Health / Wellness

Stop Pleasing. Instead, Build An Extreme Home.

Who do lawyers seek to please? Pretty much everyone, except themselves.

Ed. note: This post is by Will Meyerhofer, a former Sullivan & Cromwell attorney turned psychotherapist. He holds degrees from Harvard, NYU Law, and The Hunter College School of Social Work, and he blogs at The People’s Therapist. His books, Still Way Worse Than Being A DentistBad Therapist: A RomanceWay Worse Than Being A Dentist, and Life is a Brief Opportunity for Joy are available on Amazon (affiliate links).

We all know lawyers are pleasers. Everyone knows that. The weird thing is how it doesn’t feel that way from the inside. When you are a lawyer, and a pleaser, you don’t think you’re a pleaser — it seems more like you’re the only conscientious person in the world. You are the one who shows up on time, sits in the first row and hands your homework in on schedule, always perfect. Other people don’t, and that’s annoying. Thus begins a typical lawyer pet peeve — that other people never live up to their obligations. Stretch that out to the extreme, and you wind up doing a job where you bill 3,000 hours a year, just to set a good example for everyone else.

The odd thing is that lawyers simultaneously manage to feel a bit like imposters even as they’re pleasing, because pleasing isn’t the same thing as achieving. Achieving is an objective fact — you have accomplished something useful, good, of value. Pleasing just means you’ve convinced someone else that you’ve given them what they wanted, which might involve little more than smoke, mirrors, and billable hours.

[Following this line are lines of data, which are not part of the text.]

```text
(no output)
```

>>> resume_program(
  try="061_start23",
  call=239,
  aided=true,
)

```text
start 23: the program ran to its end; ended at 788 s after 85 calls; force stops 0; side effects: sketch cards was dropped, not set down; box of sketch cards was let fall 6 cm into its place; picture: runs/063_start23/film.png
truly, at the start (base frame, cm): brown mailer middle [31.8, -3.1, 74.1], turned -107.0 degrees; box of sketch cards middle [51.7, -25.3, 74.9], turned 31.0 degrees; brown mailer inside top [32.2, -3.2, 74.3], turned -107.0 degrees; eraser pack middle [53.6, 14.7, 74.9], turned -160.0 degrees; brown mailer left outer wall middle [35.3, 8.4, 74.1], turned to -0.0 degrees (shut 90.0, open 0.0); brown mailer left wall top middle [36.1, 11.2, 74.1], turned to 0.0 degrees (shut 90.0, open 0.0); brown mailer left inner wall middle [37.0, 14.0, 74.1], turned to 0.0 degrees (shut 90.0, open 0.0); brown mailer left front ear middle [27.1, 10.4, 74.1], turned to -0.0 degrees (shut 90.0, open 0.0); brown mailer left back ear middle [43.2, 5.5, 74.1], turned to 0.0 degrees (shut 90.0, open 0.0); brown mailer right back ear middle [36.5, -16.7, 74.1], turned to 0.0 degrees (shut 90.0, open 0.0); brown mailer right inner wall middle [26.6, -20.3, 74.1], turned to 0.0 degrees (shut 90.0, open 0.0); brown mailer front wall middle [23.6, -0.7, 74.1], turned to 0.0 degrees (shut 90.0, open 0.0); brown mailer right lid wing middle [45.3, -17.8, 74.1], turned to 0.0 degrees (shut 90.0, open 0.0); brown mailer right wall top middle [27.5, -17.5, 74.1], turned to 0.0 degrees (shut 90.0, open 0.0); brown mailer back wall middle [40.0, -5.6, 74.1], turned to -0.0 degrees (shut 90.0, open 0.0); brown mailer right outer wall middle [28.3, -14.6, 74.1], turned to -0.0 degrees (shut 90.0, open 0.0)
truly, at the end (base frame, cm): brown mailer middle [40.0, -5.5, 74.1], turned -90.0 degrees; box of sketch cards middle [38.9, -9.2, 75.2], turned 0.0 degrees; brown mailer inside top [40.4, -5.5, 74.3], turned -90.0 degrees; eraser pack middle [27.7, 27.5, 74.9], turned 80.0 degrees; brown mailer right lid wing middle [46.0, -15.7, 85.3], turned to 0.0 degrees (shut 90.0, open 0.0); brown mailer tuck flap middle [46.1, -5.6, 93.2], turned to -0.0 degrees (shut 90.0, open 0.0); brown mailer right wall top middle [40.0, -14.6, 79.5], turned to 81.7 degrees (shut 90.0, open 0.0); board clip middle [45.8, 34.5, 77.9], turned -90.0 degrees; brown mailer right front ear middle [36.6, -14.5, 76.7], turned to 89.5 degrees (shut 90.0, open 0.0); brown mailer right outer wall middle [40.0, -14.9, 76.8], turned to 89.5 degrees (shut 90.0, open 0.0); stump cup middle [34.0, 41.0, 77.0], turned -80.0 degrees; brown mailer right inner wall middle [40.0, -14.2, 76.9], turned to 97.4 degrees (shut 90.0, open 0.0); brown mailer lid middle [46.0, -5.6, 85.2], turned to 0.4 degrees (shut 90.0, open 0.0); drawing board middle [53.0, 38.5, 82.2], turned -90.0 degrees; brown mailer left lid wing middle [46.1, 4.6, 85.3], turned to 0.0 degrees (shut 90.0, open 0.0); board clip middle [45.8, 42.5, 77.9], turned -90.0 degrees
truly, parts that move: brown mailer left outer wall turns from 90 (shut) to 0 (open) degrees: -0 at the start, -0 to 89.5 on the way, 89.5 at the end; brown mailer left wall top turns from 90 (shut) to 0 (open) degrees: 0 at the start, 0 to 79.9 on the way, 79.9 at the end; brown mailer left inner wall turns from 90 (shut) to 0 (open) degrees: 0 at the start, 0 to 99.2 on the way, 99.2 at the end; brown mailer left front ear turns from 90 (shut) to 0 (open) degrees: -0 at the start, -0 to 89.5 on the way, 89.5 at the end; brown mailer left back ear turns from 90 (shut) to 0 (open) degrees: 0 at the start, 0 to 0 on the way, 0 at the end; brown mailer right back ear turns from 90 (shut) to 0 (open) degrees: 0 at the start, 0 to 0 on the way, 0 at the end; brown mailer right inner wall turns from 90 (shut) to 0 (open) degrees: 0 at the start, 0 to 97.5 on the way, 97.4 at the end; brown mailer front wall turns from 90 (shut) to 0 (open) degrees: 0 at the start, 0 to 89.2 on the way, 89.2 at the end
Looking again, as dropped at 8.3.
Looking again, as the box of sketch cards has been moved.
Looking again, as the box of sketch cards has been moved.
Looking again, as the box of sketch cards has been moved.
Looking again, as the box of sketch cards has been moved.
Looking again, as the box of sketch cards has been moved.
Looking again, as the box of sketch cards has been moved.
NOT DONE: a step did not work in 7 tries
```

Lawyers are good at working hard, just like they’re good at racking up grades in school, which amounts to pleasing teachers. But hard work and good grades in school don’t mean you can play saxophone or paint a portrait or write a gripping novel. It doesn’t mean you can design a computer or cure cancer either, especially since lawyers tend not to be much good at science and math (if you were any good at that stuff, you’ve have gone to med school and really pleased your parents.) Even if you are a lawyer good at science or math, it’s unlikely you’re designing computers or curing cancer because you’re probably an IP lawyer, who fled the lab bench for “money and prestige” (the magical lawyer incantation). It’s a small wonder “imposter syndrome” thrives among lawyers. Don’t think you fooled me. We both know you aren’t really that good — you just run around trying to please everybody to distract them from the sense of defectiveness that haunts you, keeps you dancing so it won’t become obvious you’ve no idea what you want to do with your life. Everyone else seems to have somehow figured out what they want to do with theirs. Except lawyers.

So, who do lawyers seek to please? Lots of folks. Pretty much everyone, except themselves.